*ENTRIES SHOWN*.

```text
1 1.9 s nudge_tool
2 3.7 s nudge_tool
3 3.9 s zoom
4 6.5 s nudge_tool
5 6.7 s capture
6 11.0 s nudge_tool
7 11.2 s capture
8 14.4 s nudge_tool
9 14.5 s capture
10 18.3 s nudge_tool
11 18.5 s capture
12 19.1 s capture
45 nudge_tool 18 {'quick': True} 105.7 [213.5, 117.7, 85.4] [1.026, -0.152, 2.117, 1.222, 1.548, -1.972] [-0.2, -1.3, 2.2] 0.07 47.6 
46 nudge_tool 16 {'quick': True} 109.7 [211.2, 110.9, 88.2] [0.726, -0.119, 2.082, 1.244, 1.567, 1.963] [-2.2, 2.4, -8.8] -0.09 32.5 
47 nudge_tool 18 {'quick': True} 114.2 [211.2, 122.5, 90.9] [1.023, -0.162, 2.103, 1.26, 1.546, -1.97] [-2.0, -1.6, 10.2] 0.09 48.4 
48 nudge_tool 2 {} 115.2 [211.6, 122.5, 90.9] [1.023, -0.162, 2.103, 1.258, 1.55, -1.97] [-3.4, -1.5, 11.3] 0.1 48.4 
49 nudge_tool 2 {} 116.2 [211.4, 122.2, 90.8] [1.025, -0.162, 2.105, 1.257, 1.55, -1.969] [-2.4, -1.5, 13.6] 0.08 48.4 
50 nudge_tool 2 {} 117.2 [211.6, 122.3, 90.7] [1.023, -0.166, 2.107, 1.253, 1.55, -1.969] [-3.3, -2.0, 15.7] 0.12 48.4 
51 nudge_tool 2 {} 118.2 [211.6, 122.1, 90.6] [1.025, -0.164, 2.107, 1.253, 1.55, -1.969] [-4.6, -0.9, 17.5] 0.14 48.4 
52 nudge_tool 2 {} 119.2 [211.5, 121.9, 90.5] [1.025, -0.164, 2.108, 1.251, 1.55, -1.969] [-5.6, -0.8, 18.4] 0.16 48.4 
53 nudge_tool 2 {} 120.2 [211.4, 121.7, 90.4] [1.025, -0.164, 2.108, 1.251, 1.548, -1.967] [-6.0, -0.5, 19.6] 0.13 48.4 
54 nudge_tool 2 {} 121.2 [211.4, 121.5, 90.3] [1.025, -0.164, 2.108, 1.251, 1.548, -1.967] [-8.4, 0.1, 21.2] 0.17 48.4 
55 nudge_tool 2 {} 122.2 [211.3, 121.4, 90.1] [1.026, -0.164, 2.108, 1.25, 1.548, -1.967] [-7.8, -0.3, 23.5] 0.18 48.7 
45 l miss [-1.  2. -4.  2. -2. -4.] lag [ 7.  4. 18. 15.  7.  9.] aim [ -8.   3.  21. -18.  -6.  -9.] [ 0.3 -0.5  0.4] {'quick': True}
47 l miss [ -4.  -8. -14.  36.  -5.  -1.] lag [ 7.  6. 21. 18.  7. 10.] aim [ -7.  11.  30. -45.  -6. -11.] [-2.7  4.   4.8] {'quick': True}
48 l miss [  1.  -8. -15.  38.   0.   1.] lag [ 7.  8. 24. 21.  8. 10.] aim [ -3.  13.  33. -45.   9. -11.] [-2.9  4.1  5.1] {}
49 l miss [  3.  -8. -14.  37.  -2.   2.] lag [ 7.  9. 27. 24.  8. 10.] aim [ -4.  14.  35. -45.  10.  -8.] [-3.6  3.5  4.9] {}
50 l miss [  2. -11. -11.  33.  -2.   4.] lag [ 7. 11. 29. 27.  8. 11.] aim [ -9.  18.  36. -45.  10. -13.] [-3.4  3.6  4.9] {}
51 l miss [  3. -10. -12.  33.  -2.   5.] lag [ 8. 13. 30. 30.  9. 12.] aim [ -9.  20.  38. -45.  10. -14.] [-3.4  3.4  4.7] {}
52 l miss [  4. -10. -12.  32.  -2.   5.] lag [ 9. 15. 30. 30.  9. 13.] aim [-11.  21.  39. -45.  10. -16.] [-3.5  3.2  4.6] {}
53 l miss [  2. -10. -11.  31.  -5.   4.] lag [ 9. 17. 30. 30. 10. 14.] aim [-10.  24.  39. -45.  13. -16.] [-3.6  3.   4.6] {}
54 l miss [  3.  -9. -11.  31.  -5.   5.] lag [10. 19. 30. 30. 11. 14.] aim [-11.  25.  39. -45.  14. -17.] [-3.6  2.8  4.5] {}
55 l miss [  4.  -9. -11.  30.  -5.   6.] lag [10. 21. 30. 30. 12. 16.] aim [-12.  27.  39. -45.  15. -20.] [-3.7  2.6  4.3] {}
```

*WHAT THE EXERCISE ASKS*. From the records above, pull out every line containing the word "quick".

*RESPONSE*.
45 nudge_tool 18 {'quick': True} 105.7 [213.5, 117.7, 85.4] [1.026, -0.152, 2.117, 1.222, 1.548, -1.972] [-0.2, -1.3, 2.2] 0.07 47.6 
46 nudge_tool 16 {'quick': True} 109.7 [211.2, 110.9, 88.2] [0.726, -0.119, 2.082, 1.244, 1.567, 1.963] [-2.2, 2.4, -8.8] -0.09 32.5 
47 nudge_tool 18 {'quick': True} 114.2 [211.2, 122.5, 90.9] [1.023, -0.162, 2.103, 1.26, 1.546, -1.97] [-2.0, -1.6, 10.2] 0.09 48.4 
45 l miss [-1.  2. -4.  2. -2. -4.] lag [ 7.  4. 18. 15.  7.  9.] aim [ -8.   3.  21. -18.  -6.  -9.] [ 0.3 -0.5  0.4] {'quick': True}
47 l miss [ -4.  -8. -14.  36.  -5.  -1.] lag [ 7.  6. 21. 18.  7. 10.] aim [ -7.  11.  30. -45.  -6. -11.] [-2.7  4.   4.8] {'quick': True}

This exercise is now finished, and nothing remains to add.